Une histoire remarquable
D’après l’archéologue Paul Niva, différentes versions de l’origine de ce marae existent :
-  La généalogie de Punaauia attribue la création du marae à un guerrier du nom de Puna. Celui-ci fut transformé en marae, d’où le nom de « Ta’ata » (homme).
-  Une autre version dit que la construction de marae Ta’ata est liée à la naissance des 3 enfants de Tupuai i te rai.
Au 18ème siècle, le marae Ta’ata était un marae de rang national où Pomare I a été intronisé.

L’aménagement paysager
« Pour aménager ce site archéologique, nous devons composer avec une contrainte importante : il se situe en plein cœur d’une zone résidentielle. C’est pourquoi nous avons proposé un aménagement paysager qui permette de l’isoler de ce contexte citadin », explique Martine Ratinassamy, chargée de cette partie du projet. « L’idée est de fondre le marae dans un écrin végétal pour oublier les constructions aux alentours, afin de produire une atmosphère sereine et agréable. Les visiteurs accéderont au site par un parking devant un écran de verdure permettant de conserver un temps de découverte des lieux. Une vingtaine d’arbres et plus d’un millier de plantes seront disposés, en relation avec les utilisations propres aux marae. Nous jouerons à la fois sur les savoir-faire (miro, tamanu, etc.), les couleurs (opuhi, aute ma’ohi, etc.) et les odeurs (tiare, pua, etc.). »
Unu et fata et pahu* inspirés de gravures anciennes ont également été commandés à des sculpteurs, anciens élèves du Centre des Métiers d’Art, pour dynamiser le site.

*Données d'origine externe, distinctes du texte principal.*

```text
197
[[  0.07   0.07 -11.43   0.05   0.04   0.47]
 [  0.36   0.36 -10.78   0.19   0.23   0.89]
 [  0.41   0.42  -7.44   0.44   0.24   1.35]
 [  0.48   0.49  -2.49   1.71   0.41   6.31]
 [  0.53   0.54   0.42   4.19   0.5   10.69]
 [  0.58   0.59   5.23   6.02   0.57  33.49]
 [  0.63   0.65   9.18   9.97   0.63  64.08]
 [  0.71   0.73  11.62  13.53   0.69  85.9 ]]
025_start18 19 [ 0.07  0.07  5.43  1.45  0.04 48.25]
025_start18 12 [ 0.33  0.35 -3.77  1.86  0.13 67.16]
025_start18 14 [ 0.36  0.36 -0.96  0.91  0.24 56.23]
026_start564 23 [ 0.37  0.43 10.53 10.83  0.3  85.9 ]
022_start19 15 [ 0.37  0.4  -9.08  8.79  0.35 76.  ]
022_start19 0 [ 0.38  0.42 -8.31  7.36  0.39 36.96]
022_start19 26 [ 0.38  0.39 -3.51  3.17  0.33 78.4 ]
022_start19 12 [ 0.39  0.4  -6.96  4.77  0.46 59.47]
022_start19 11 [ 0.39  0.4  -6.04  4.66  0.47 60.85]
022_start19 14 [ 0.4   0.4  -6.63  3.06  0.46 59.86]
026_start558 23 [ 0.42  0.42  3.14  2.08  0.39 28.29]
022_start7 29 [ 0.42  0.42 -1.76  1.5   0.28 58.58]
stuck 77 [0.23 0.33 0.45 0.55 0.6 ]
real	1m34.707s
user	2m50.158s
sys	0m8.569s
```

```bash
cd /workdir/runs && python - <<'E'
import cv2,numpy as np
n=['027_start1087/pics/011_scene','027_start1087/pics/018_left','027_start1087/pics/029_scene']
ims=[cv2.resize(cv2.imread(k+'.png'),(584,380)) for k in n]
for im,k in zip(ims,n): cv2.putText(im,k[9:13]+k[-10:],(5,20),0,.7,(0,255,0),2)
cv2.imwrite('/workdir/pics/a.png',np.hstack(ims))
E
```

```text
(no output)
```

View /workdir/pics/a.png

- Tehei Tehuiotoa, en Contrat de Développement Local pour le chantier du marae maraeta’ata
« Lorsque j’ai appris que le Service de la Culture recrutait des CDL pour l’aménagement d’un site archéologique, j’ai foncé ! J’avais envie d’apprendre sur notre culture. Nous avons eu une semaine de formation théorique avec les archéologues, qui nous ont initiés aux bases de l’archéologie des marae, de la cartographie, des instruments (théodolites, etc.). On a aussi découvert des traditions orales. J’apprécie beaucoup ce travail car on se sent utile, on participe à la préservation de notre patrimoine, d’autant que toute l’équipe s’investit énormément. »

- En bref
- Le marae maraeta’ata est situé PK 19, côté montagne à Paea (un nouveau panneau l’indique)
- Plusieurs fois restauré, il fait en ce moment même l’objet d’un aménagement archéologique et paysager plus complet par le Service de la Culture et du Patrimoine
- Les travaux prendront fin en décembre
+ d’infos : www.culture-patrimoine.pf

* Unu : effigie en bois permettant d’établir le contact avec les dieux
Fata : plateforme de présentation des offrandes
Pahu : tambour traditionnel


- Le lifting du marae maraeta’ata (à télécharger)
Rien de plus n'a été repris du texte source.